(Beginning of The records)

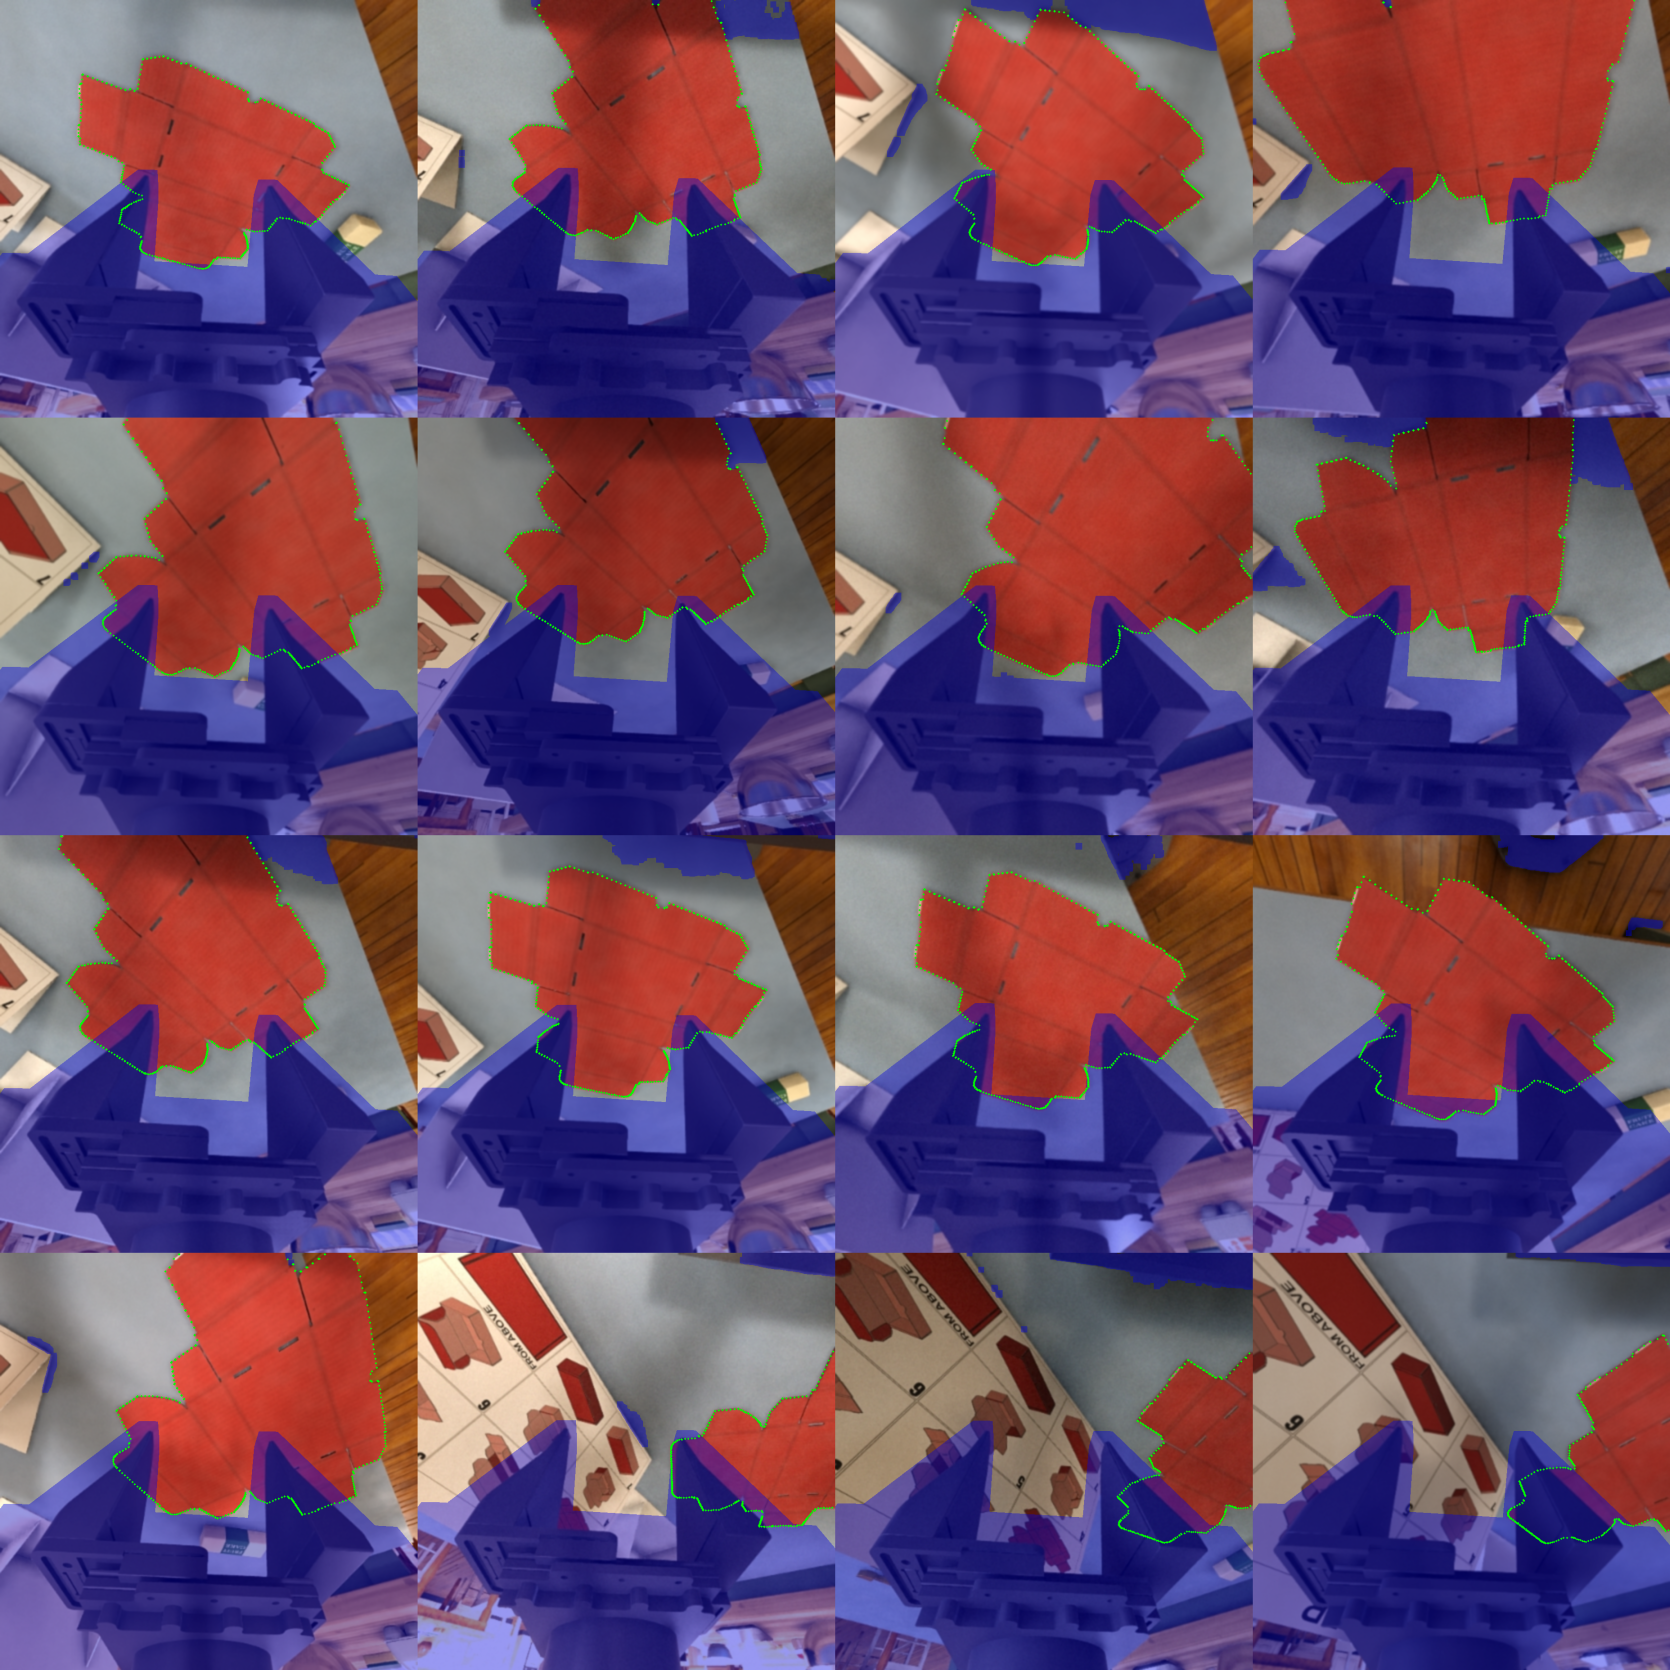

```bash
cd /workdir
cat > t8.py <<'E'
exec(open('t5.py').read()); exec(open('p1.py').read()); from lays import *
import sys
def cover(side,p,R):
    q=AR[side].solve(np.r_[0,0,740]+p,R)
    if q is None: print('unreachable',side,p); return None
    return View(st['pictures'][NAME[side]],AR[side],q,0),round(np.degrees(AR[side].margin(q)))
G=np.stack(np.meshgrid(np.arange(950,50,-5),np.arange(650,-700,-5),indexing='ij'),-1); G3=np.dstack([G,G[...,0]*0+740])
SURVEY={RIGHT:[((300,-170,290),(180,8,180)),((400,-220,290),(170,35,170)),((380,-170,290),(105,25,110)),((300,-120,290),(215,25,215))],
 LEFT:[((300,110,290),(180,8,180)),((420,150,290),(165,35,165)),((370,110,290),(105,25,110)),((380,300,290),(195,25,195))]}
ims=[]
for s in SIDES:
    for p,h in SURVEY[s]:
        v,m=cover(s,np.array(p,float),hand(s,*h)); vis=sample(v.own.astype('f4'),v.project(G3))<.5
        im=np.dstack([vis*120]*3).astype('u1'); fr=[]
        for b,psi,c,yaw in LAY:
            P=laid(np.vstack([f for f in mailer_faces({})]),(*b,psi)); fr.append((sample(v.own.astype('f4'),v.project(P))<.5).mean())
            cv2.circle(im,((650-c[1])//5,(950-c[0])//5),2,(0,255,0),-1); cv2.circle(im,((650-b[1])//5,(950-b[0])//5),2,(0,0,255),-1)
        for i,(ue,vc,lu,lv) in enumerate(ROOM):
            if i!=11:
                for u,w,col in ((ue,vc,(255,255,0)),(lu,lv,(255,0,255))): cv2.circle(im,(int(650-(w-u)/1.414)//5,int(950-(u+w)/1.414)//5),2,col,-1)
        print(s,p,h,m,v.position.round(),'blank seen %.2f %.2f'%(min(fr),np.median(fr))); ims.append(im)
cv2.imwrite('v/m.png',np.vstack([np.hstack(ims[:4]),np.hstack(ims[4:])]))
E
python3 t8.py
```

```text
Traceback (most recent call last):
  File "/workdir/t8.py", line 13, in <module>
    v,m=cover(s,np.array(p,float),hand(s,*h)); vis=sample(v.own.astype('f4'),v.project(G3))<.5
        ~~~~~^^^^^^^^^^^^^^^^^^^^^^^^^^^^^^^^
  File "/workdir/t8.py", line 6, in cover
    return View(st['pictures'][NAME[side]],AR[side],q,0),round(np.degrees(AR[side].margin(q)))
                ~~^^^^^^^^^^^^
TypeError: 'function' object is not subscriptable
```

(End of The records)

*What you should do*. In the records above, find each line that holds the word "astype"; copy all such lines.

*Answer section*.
        v,m=cover(s,np.array(p,float),hand(s,*h)); vis=sample(v.own.astype('f4'),v.project(G3))<.5
        im=np.dstack([vis*120]*3).astype('u1'); fr=[]
            P=laid(np.vstack([f for f in mailer_faces({})]),(*b,psi)); fr.append((sample(v.own.astype('f4'),v.project(P))<.5).mean())
    v,m=cover(s,np.array(p,float),hand(s,*h)); vis=sample(v.own.astype('f4'),v.project(G3))<.5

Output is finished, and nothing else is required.